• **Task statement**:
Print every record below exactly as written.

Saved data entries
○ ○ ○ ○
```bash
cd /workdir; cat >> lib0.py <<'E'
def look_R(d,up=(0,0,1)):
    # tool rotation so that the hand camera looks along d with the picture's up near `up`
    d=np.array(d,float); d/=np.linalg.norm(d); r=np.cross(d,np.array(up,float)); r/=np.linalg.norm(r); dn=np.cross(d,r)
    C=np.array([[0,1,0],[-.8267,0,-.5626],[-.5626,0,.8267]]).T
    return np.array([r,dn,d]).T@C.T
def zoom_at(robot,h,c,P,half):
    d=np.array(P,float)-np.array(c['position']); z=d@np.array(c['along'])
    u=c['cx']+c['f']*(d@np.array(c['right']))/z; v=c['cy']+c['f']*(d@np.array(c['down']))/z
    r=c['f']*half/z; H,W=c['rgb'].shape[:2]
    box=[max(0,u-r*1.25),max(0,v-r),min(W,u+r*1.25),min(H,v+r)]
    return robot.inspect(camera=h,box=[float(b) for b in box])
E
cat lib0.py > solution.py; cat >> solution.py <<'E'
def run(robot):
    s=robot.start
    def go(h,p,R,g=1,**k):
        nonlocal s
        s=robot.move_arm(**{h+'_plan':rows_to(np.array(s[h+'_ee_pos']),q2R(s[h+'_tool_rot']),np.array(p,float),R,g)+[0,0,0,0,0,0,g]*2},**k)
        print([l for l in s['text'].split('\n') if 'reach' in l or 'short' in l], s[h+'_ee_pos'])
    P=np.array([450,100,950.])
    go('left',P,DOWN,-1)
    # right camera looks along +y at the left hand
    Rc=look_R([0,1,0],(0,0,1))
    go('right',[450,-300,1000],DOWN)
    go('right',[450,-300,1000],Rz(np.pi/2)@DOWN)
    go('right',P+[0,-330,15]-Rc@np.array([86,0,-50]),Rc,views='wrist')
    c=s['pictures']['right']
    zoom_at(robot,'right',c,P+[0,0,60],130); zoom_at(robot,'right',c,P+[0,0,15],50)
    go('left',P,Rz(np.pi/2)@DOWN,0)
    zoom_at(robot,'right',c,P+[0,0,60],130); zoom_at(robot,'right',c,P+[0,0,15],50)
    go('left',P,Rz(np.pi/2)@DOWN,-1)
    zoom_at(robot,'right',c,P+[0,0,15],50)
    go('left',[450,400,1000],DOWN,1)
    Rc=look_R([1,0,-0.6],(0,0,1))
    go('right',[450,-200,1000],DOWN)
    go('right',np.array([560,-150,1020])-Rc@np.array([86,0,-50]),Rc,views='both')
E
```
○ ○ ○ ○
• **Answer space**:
```bash
cd /workdir; cat >> lib0.py <<'E'
def look_R(d,up=(0,0,1)):
    # tool rotation so that the hand camera looks along d with the picture's up near `up`
    d=np.array(d,float); d/=np.linalg.norm(d); r=np.cross(d,np.array(up,float)); r/=np.linalg.norm(r); dn=np.cross(d,r)
    C=np.array([[0,1,0],[-.8267,0,-.5626],[-.5626,0,.8267]]).T
    return np.array([r,dn,d]).T@C.T
def zoom_at(robot,h,c,P,half):
    d=np.array(P,float)-np.array(c['position']); z=d@np.array(c['along'])
    u=c['cx']+c['f']*(d@np.array(c['right']))/z; v=c['cy']+c['f']*(d@np.array(c['down']))/z
    r=c['f']*half/z; H,W=c['rgb'].shape[:2]
    box=[max(0,u-r*1.25),max(0,v-r),min(W,u+r*1.25),min(H,v+r)]
    return robot.inspect(camera=h,box=[float(b) for b in box])
E
cat lib0.py > solution.py; cat >> solution.py <<'E'
def run(robot):
    s=robot.start
    def go(h,p,R,g=1,**k):
        nonlocal s
        s=robot.move_arm(**{h+'_plan':rows_to(np.array(s[h+'_ee_pos']),q2R(s[h+'_tool_rot']),np.array(p,float),R,g)+[0,0,0,0,0,0,g]*2},**k)
        print([l for l in s['text'].split('\n') if 'reach' in l or 'short' in l], s[h+'_ee_pos'])
    P=np.array([450,100,950.])
    go('left',P,DOWN,-1)
    # right camera looks along +y at the left hand
    Rc=look_R([0,1,0],(0,0,1))
    go('right',[450,-300,1000],DOWN)
    go('right',[450,-300,1000],Rz(np.pi/2)@DOWN)
    go('right',P+[0,-330,15]-Rc@np.array([86,0,-50]),Rc,views='wrist')
    c=s['pictures']['right']
    zoom_at(robot,'right',c,P+[0,0,60],130); zoom_at(robot,'right',c,P+[0,0,15],50)
    go('left',P,Rz(np.pi/2)@DOWN,0)
    zoom_at(robot,'right',c,P+[0,0,60],130); zoom_at(robot,'right',c,P+[0,0,15],50)
    go('left',P,Rz(np.pi/2)@DOWN,-1)
    zoom_at(robot,'right',c,P+[0,0,15],50)
    go('left',[450,400,1000],DOWN,1)
    Rc=look_R([1,0,-0.6],(0,0,1))
    go('right',[450,-200,1000],DOWN)
    go('right',np.array([560,-150,1020])-Rc@np.array([86,0,-50]),Rc,views='both')
E
```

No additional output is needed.